性格わかってるから怒りはしないけど、褒めてんだか貶してんだか。

俺がいると「先生」が優しい?。気の所為だろ。

ホント、おまえ「先生」のこと好きな。バレバレだぜ、それじゃ。

 

 

今日は、友達二人と先生の見舞いに来た。

正確には、来るのが遅いせいで置いてかれたのだが。

 

 

病院に行く前に、あんなとこ寄ったのがまずかったか。

いわゆる「事件現場」ってやつ。血痕とか、すごかったな。

ドラマみたいだけど、現実だよなコレ。

さすがに死体とか見たら吐いてたんだろうけど。

 

 

呑気に見回しながら入っていくと、目の前に誰か居た。

なんていうか、オシャレなおっさんなんだけど、眼が鋭い。

訝しげに見ていると。
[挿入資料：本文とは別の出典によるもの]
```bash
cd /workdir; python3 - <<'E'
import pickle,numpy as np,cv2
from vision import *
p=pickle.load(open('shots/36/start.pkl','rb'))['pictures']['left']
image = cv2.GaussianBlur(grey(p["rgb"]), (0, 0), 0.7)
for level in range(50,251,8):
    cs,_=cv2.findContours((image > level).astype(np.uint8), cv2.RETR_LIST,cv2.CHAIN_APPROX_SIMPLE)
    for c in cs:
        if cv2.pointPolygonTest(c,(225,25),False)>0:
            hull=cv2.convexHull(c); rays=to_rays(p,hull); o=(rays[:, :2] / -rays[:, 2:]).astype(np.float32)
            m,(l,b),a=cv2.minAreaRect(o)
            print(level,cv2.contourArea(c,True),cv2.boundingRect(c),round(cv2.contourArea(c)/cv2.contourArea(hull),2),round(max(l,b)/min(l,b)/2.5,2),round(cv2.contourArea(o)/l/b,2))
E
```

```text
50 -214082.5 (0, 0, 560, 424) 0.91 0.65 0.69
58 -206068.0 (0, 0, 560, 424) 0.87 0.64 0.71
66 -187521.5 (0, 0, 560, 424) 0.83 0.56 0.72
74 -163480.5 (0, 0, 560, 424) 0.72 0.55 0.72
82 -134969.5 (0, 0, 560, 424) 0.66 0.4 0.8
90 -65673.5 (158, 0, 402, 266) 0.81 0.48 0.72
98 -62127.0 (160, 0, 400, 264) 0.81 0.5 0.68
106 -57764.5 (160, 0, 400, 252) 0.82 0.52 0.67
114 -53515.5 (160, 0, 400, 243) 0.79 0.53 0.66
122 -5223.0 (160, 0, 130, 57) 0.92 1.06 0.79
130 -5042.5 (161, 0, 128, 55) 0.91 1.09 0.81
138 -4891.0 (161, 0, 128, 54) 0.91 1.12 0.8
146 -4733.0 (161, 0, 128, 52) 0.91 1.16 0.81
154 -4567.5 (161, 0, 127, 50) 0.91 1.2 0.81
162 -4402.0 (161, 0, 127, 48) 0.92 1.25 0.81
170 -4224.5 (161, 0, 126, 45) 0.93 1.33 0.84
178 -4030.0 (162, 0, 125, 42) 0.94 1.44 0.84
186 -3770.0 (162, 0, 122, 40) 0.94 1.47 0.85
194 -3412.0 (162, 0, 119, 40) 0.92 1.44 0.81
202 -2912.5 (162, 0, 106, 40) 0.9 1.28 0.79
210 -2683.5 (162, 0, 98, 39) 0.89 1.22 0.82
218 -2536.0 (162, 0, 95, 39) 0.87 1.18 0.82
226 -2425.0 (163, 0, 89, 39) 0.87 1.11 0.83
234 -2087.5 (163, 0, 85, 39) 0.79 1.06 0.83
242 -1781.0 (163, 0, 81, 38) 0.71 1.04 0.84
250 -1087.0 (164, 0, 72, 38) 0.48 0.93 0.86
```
おっさんは「聖(ヒジリ)」だと名乗った。

職業は「記者」だって聞いて何か納得したけど、追ってるのがなぁ。

こんな現場とオカルトが結びつくって発想がもうわからない。

 

 

わからないまま、雑誌をもらって病院へ向かおうとすると

おっさん……もとい、「聖(ヒジリ)さん」が「不吉なこと」を言った。

言ったあとで「...なんてな」ってアンタ、誤魔化すなら上手く言おうよ。

何か行くの、止めたくなってきた。

 

 

 

 

もう一人の「友達」からの着信が鳴って言われた事にも、ちょっとムカついてたし。

 

 

 

 

 

...二人して先に来てるって、マジで?。

進路相談?。入院中の「先生」にするか、それ。

...ああ、そう。いいよもう。好きに言ってろ、ったく。

分かったって、急ぎます急ぎます。じゃ、な。

 

 

 

   

 

 

 

   人混みと喧騒と他愛のない日常。

   今日も明日も明後日も。

   

   ずっと続くと信じた「それ」が全部、ぶっ壊れるまで。

   残り時間は、あと少し。

 

 

 

 

 

 

 

 

 

 

 

 

 

 




やっとここまできました。だいぶ端折った感は否めませんが。

古いプロットが台詞とモノローグばかりで、場面を忘れてるし。
公式の主人公の外観とイメージ、合わないかもしれません。